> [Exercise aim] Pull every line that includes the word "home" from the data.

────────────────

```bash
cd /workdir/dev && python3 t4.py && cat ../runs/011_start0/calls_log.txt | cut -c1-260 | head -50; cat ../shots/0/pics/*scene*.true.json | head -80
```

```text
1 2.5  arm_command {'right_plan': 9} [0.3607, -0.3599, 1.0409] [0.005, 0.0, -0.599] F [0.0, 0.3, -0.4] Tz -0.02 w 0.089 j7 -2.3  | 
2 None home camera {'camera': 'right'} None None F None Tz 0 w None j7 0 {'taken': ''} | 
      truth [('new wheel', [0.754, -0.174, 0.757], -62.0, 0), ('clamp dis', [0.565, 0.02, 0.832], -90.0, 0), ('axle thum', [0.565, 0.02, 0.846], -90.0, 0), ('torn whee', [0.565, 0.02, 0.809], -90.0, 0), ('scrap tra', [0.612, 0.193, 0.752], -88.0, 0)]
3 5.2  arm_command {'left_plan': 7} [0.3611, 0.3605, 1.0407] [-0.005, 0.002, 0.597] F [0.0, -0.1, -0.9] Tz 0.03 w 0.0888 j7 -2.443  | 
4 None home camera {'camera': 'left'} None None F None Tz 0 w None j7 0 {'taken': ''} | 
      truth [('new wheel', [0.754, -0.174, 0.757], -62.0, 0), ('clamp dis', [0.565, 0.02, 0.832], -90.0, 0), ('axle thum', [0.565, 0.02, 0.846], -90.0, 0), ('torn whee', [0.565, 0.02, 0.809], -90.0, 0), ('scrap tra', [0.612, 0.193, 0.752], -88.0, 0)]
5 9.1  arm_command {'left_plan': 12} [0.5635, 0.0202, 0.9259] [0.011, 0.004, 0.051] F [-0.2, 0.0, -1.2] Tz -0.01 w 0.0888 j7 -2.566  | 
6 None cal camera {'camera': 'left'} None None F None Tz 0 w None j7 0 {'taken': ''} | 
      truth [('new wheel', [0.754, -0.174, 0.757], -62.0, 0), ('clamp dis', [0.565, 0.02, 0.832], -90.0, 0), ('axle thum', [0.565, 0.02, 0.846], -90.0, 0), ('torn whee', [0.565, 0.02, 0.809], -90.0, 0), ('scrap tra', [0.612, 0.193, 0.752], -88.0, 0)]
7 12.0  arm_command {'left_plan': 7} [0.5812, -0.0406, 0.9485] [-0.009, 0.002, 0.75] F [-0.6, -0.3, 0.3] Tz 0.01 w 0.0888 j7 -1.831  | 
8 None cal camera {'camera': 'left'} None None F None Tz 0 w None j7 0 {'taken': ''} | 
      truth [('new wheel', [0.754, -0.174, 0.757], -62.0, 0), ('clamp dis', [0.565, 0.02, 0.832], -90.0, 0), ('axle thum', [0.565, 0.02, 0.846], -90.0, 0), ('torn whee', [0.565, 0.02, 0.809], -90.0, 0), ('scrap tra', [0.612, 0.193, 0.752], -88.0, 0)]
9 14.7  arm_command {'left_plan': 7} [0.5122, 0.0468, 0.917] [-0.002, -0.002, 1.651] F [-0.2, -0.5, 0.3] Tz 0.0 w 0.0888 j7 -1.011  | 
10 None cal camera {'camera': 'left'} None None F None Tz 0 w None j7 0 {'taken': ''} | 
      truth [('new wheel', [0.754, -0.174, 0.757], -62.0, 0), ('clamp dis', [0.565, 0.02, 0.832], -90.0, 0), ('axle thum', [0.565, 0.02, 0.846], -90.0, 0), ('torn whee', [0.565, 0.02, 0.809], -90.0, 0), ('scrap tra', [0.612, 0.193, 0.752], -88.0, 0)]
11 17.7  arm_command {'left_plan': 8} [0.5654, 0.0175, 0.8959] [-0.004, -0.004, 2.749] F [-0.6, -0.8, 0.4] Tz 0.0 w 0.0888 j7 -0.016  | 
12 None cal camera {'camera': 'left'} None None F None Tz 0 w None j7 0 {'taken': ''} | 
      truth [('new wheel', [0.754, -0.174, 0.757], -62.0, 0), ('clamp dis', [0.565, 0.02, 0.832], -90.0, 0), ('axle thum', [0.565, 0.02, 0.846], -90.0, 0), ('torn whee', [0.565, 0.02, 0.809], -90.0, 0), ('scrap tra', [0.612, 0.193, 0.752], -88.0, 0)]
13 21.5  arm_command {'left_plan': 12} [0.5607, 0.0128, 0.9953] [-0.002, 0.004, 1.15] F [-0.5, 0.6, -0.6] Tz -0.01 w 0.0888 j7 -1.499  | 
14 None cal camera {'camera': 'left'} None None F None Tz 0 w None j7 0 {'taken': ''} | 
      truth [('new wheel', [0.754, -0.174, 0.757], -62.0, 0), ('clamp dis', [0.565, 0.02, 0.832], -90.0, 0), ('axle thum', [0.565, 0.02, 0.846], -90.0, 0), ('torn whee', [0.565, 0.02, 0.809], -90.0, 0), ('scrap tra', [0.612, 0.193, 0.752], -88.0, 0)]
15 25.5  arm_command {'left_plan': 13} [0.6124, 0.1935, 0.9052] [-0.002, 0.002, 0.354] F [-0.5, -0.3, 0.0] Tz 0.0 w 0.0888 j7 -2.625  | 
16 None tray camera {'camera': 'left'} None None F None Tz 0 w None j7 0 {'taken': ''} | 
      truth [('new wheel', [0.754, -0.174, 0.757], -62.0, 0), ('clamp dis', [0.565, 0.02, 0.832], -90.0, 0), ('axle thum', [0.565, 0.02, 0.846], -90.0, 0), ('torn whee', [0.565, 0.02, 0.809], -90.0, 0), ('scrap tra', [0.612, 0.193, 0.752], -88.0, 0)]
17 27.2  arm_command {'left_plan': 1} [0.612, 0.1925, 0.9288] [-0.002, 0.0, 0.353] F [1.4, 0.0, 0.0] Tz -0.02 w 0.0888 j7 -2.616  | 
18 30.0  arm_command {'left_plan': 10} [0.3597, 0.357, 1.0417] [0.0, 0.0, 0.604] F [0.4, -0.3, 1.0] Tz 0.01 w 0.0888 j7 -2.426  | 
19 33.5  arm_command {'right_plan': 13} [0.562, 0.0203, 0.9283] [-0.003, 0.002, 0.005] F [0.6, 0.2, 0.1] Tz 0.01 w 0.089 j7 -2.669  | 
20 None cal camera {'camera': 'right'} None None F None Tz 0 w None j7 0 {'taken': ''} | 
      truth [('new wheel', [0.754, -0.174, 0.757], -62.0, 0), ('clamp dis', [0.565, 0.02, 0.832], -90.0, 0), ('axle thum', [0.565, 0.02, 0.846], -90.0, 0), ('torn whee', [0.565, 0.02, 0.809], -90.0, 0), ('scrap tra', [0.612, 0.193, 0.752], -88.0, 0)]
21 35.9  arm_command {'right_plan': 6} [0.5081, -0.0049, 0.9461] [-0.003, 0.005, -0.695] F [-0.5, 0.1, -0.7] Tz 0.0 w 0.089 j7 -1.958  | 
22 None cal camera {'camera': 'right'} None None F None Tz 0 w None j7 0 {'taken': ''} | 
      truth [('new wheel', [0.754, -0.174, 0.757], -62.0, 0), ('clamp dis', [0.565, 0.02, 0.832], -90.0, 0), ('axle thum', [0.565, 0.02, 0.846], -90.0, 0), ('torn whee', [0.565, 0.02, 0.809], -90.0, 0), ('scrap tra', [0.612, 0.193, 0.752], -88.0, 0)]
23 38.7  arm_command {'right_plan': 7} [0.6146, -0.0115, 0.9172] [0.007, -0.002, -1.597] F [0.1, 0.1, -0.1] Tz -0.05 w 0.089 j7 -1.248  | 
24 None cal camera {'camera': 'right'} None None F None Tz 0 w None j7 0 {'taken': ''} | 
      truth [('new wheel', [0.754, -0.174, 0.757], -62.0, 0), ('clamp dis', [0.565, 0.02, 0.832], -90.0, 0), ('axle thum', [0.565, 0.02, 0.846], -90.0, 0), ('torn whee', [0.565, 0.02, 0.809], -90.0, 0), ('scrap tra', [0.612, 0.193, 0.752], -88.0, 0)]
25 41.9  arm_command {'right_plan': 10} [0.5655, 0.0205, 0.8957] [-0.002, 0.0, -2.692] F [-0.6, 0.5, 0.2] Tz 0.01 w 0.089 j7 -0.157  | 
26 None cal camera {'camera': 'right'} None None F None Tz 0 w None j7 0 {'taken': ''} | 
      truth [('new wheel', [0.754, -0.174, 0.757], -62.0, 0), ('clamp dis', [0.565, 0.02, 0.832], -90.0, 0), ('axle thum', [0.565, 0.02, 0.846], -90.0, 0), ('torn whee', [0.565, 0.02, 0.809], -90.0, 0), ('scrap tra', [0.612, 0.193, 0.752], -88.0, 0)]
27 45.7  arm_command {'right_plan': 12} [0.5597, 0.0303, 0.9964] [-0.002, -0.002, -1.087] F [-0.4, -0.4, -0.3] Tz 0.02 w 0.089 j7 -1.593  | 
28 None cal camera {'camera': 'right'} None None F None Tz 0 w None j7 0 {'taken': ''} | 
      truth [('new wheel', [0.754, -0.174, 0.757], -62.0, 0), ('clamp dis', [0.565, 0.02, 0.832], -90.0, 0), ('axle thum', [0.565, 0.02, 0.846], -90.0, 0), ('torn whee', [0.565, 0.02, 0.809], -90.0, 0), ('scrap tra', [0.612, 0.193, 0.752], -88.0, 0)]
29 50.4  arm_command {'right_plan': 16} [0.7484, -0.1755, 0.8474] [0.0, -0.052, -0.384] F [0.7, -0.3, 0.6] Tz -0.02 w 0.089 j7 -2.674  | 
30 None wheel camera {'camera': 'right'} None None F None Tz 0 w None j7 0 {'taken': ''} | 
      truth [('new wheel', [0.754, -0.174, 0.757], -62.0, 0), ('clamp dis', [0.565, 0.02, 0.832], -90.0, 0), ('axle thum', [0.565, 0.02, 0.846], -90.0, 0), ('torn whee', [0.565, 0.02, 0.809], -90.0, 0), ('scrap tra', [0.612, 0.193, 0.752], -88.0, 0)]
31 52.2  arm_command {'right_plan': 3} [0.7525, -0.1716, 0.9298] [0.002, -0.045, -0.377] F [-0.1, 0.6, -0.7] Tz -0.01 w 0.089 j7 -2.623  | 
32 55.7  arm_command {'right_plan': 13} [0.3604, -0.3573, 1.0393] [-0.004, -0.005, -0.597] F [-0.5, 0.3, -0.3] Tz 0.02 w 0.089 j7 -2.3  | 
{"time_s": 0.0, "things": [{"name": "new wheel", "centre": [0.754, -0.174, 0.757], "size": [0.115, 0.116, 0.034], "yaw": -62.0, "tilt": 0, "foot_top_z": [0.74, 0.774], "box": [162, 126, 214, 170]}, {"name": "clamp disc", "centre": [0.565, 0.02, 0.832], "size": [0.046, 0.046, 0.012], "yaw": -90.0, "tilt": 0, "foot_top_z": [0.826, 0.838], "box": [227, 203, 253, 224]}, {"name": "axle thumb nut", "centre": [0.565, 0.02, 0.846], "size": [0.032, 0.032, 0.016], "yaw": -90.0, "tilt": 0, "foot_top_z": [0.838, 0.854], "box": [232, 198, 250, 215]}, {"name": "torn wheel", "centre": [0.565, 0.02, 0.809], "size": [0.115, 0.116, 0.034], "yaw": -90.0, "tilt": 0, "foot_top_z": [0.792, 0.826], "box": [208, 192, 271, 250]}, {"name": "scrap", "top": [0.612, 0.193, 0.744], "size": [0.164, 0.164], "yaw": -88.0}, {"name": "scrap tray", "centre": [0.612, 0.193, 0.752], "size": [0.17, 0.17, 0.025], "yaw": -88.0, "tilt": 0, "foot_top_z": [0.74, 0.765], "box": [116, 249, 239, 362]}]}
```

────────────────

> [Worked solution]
2 None home camera {'camera': 'right'} None None F None Tz 0 w None j7 0 {'taken': ''} | 
4 None home camera {'camera': 'left'} None None F None Tz 0 w None j7 0 {'taken': ''} | 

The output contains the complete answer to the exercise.